Se dunque la lingua volgare è la torsione pubblica dell’esoterico, si potrebbe considerare la lente narrativa come l’articolazione dell’azione, la vicenda su cui far giocare il volere di un dio e la salvezza dell’eroe? La dottrina degli «avatara», l’incarnazione di dio in forme riconoscibili all’uomo, diviene strumento per consentire tale vicinanza. Sia l’induismo che il buddhismo ordinarono il loro canone, combinando i vari sutra (o sutta, in pali), sentenze minime, l’ordinamento del rituale vedico d’origine, con i racconti didascalici. Il canone buddhista pali (tipitaka) comprende tre sezioni (o «cesti»): Vinayapitaka, o Cesto della disciplina, Suttapitaka, o Cesto degli insegnamenti, Abhidhammapitaka, o Cesto della scolastica. Il Suttapitaka contiene cinque «nikaya» o raccolte, tra cui i discorsi del Buddha e brevi narrazioni (Khuddakanikaya) riguardanti episodi della sua vita, spesso terminanti con un suo detto in versi.

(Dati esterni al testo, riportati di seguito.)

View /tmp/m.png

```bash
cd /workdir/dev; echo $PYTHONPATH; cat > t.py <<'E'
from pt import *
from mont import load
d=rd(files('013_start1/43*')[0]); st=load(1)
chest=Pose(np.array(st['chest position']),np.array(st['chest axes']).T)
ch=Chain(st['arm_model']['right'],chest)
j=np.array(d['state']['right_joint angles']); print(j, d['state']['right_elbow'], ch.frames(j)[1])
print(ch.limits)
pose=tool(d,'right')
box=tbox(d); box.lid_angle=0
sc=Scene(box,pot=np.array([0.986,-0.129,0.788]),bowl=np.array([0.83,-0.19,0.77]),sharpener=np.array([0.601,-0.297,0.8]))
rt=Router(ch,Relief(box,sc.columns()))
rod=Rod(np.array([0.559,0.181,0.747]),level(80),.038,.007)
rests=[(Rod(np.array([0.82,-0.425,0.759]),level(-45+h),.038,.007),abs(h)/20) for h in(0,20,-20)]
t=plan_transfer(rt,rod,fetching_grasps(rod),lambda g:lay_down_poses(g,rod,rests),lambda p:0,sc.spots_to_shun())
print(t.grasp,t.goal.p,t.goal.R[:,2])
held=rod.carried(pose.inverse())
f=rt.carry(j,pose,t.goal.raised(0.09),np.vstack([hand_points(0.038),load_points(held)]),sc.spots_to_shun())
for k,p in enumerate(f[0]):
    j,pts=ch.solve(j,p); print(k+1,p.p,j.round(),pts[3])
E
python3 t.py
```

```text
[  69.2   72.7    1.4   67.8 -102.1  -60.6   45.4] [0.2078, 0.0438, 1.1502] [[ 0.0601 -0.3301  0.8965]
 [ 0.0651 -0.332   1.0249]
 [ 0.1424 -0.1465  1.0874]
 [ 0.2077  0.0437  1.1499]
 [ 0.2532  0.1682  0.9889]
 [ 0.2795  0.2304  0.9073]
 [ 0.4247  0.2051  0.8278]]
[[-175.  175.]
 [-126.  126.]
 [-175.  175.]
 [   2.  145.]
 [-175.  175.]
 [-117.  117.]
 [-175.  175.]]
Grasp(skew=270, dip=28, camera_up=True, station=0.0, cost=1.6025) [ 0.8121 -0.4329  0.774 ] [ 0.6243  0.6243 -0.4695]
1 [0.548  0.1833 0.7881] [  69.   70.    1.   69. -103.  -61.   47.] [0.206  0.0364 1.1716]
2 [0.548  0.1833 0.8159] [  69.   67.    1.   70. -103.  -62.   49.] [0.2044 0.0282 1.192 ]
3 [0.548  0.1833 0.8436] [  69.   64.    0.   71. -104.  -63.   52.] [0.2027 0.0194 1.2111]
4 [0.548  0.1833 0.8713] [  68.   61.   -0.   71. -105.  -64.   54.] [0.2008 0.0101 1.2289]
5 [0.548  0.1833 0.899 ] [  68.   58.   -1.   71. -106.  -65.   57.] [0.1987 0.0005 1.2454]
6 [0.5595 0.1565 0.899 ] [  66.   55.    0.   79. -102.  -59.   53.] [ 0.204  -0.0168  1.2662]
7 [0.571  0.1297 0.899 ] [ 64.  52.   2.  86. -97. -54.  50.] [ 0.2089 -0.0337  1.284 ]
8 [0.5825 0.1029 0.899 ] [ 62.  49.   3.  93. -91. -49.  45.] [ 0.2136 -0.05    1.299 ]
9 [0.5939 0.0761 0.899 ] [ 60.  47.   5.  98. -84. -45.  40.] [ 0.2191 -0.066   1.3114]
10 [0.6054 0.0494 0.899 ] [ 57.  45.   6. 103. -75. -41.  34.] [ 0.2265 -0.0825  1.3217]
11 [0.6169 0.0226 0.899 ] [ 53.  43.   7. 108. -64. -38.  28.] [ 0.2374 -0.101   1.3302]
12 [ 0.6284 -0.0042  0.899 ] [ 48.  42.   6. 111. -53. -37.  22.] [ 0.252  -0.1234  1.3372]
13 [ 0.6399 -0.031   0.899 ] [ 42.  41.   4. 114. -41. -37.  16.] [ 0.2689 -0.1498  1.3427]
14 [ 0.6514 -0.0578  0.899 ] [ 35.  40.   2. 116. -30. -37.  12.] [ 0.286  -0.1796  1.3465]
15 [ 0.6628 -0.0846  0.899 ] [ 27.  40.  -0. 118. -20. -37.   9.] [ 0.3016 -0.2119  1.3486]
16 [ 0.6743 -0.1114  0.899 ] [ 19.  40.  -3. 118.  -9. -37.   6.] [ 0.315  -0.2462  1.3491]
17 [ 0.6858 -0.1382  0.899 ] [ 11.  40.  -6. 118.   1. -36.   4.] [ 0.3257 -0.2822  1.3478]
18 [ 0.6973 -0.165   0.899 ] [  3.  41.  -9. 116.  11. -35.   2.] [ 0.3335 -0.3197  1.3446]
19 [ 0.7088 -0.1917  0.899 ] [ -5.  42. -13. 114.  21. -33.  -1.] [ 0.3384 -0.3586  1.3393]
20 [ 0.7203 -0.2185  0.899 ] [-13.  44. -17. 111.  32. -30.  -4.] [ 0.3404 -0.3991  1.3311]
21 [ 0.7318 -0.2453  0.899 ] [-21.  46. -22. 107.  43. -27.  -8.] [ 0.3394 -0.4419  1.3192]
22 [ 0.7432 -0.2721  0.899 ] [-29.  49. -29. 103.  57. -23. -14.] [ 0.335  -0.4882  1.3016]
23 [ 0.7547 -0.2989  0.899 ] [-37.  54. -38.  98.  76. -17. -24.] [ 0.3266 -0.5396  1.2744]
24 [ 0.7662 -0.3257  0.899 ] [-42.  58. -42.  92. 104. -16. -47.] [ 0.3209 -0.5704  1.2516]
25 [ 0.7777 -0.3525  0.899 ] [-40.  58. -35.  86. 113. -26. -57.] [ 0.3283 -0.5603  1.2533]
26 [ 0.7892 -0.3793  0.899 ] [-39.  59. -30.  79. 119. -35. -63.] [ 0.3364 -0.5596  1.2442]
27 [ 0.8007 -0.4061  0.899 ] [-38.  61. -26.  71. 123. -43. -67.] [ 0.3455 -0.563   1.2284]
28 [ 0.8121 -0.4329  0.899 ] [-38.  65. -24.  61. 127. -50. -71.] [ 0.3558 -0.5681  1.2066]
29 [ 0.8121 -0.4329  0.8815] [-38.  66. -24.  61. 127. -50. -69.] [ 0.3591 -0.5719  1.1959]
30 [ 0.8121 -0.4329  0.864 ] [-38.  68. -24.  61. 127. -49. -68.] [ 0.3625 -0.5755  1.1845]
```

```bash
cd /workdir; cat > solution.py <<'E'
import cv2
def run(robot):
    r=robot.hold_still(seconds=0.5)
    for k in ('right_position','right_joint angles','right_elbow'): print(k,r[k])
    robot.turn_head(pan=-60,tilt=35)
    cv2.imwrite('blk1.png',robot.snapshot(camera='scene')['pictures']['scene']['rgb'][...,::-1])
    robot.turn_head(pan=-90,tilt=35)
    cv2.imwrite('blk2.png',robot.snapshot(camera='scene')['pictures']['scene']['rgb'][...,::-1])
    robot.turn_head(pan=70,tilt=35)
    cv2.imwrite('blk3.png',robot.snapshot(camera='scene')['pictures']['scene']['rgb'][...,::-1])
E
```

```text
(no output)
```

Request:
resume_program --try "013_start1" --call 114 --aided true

La funzione didascalica del racconto all’interno dell’esperienza religiosa si mescola anche all’esigenza mnemonica di trascrivere genealogie e atti di fondazione cui la narrazione dona legittimità teologica o semplicemente sociale. É il caso dei complessi redazionali che costituiscono il testo biblico. Sebbene l’opinione di Tocci premetta cautela nel considerare il carattere puramente artistico della narrativa semitica («il gusto del narrare per narrare è praticamente sconosciuto all’Antico Oriente semitico, dove il racconto ha quasi sempre secondi fini moralistici o sapienziali»),31 vero è anche che il ruolo della poesia nomade e la commistione letteraria tra questa e il racconto non negano una spinta bio-antropologica nel processo redazionale: il narrare per risolvere.32 L’aspetto narrativo della Torah concede di escludere al momento Profeti (Nebi’im) e Scritti (Ketubi’im) per una questione di strutture e generi differenti dal racconto. La letteratura yahwista (J) ed elohista (E), come illustra Tocci, denota il nutrimento di miti cananei delle origini per la stesura della storia d’Israele. Le genealogie dei patriarchi e la formazione di codici legislativi evidenziano l’esigenza di riconoscimento nazionale fondata sul culto di Yahweh. Il resoconto del narratore J rileva una fermezza molto diversa dal gusto per l’inverosimile del narratore elohista. La leggenda popolare di E pare infatti descrivere principalmente i fatti straordinari della vita di Mosè, correlati agli splendori dell’età monarchica. La legislazione e il rituale fanno da sfondo invece al Deuteronomio, il cui centro tematico ruota intorno alla fondazione del culto sul tempio di Gerusalemme.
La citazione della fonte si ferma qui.